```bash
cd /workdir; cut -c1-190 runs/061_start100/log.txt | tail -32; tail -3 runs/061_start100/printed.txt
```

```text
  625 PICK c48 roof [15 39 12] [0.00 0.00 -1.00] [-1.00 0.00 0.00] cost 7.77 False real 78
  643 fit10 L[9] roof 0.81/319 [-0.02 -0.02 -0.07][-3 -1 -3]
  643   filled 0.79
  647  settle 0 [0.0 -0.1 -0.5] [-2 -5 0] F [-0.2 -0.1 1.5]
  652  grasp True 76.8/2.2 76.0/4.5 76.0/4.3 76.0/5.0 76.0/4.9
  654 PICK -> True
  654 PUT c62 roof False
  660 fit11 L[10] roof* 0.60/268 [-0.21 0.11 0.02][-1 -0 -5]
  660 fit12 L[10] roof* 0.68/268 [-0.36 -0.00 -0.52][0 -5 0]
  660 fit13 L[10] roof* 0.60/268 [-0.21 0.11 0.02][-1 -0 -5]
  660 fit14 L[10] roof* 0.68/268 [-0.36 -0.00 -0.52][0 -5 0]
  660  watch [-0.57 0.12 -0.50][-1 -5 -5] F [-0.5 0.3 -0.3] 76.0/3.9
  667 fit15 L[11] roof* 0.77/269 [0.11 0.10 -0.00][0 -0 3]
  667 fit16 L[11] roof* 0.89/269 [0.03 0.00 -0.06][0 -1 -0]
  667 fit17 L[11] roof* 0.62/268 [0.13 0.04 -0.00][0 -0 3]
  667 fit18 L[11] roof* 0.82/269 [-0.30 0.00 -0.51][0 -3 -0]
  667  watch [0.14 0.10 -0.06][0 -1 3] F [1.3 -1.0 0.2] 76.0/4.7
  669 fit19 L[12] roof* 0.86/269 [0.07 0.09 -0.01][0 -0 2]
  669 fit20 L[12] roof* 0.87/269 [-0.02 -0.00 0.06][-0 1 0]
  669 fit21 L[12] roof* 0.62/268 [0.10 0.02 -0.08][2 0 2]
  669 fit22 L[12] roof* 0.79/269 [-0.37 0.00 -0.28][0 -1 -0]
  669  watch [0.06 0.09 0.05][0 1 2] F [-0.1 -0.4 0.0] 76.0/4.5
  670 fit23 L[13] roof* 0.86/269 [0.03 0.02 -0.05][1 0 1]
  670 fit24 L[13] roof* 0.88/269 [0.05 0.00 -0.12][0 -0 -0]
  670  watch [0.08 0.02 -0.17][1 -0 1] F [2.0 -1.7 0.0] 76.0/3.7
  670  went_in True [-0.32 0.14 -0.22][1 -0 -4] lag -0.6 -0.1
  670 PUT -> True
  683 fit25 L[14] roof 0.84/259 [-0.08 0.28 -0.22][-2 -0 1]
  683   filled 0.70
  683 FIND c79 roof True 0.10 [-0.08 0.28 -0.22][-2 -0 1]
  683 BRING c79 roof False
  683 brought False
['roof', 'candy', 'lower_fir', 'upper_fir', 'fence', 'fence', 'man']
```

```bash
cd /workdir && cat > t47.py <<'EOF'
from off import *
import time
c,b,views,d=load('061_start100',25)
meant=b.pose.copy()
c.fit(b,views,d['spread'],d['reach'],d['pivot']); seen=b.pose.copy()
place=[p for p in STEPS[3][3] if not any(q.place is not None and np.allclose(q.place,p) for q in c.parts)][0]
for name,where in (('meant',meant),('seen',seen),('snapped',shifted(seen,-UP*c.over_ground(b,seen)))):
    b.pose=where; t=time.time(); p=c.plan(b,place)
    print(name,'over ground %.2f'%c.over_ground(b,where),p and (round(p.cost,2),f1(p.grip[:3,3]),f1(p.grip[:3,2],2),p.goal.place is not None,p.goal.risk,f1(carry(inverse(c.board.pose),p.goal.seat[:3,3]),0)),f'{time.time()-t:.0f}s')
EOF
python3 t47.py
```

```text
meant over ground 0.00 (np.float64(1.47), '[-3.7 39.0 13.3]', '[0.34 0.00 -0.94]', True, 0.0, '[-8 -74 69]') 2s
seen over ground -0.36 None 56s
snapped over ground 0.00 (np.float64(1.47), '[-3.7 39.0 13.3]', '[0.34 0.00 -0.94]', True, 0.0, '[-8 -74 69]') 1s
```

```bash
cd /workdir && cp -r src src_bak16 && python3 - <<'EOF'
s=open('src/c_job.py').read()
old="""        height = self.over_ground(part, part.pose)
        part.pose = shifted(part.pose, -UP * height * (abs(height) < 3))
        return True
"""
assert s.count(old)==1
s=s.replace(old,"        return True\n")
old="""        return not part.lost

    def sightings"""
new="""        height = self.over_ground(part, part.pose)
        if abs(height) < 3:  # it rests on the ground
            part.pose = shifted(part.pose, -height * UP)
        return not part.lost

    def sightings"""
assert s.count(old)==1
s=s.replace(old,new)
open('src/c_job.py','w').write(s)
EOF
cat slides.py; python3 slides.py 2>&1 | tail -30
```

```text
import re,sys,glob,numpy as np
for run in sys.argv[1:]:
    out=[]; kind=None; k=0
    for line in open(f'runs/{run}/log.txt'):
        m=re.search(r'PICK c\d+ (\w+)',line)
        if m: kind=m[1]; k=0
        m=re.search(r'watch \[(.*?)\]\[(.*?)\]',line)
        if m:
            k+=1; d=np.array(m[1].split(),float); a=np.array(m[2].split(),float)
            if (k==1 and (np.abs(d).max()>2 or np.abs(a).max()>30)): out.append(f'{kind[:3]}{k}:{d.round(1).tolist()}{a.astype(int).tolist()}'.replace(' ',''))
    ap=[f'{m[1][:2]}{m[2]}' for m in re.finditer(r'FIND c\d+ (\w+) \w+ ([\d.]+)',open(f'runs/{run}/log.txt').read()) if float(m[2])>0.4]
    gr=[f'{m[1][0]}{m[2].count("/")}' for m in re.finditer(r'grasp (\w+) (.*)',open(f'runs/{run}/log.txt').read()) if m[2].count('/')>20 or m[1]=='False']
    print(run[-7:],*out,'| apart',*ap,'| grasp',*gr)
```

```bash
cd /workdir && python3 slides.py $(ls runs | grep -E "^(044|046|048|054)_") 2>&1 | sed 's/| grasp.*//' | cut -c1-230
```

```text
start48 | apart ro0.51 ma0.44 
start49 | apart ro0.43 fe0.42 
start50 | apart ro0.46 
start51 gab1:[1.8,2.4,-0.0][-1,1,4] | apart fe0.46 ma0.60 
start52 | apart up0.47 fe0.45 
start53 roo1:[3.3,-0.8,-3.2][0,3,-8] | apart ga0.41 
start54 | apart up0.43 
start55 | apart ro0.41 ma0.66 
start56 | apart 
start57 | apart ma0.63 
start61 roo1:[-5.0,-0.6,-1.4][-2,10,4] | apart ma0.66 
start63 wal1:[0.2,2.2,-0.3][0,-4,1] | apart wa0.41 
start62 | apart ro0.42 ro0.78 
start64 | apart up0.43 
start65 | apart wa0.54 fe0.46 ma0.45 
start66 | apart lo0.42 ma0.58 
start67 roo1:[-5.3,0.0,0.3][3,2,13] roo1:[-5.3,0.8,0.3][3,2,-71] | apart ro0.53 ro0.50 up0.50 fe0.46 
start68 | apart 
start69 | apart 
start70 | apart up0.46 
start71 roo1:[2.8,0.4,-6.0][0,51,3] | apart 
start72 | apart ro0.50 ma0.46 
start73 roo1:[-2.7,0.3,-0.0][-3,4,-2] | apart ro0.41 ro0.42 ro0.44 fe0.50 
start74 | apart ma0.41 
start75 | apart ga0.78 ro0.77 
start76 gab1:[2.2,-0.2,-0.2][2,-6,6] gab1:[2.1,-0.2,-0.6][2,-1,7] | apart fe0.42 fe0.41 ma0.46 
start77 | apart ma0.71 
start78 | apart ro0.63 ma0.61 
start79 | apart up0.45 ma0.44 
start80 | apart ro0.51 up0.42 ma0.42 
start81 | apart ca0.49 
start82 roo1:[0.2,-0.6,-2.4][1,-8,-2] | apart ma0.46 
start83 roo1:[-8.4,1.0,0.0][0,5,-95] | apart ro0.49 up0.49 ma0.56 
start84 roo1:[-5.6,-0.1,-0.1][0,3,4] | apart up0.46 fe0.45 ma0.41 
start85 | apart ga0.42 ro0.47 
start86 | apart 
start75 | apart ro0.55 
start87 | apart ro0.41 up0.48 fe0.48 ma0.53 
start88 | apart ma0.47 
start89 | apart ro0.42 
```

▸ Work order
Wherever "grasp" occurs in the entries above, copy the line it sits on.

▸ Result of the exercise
  652  grasp True 76.8/2.2 76.0/4.5 76.0/4.3 76.0/5.0 76.0/4.9
    gr=[f'{m[1][0]}{m[2].count("/")}' for m in re.finditer(r'grasp (\w+) (.*)',open(f'runs/{run}/log.txt').read()) if m[2].count('/')>20 or m[1]=='False']
    print(run[-7:],*out,'| apart',*ap,'| grasp',*gr)
cd /workdir && python3 slides.py $(ls runs | grep -E "^(044|046|048|054)_") 2>&1 | sed 's/| grasp.*//' | cut -c1-230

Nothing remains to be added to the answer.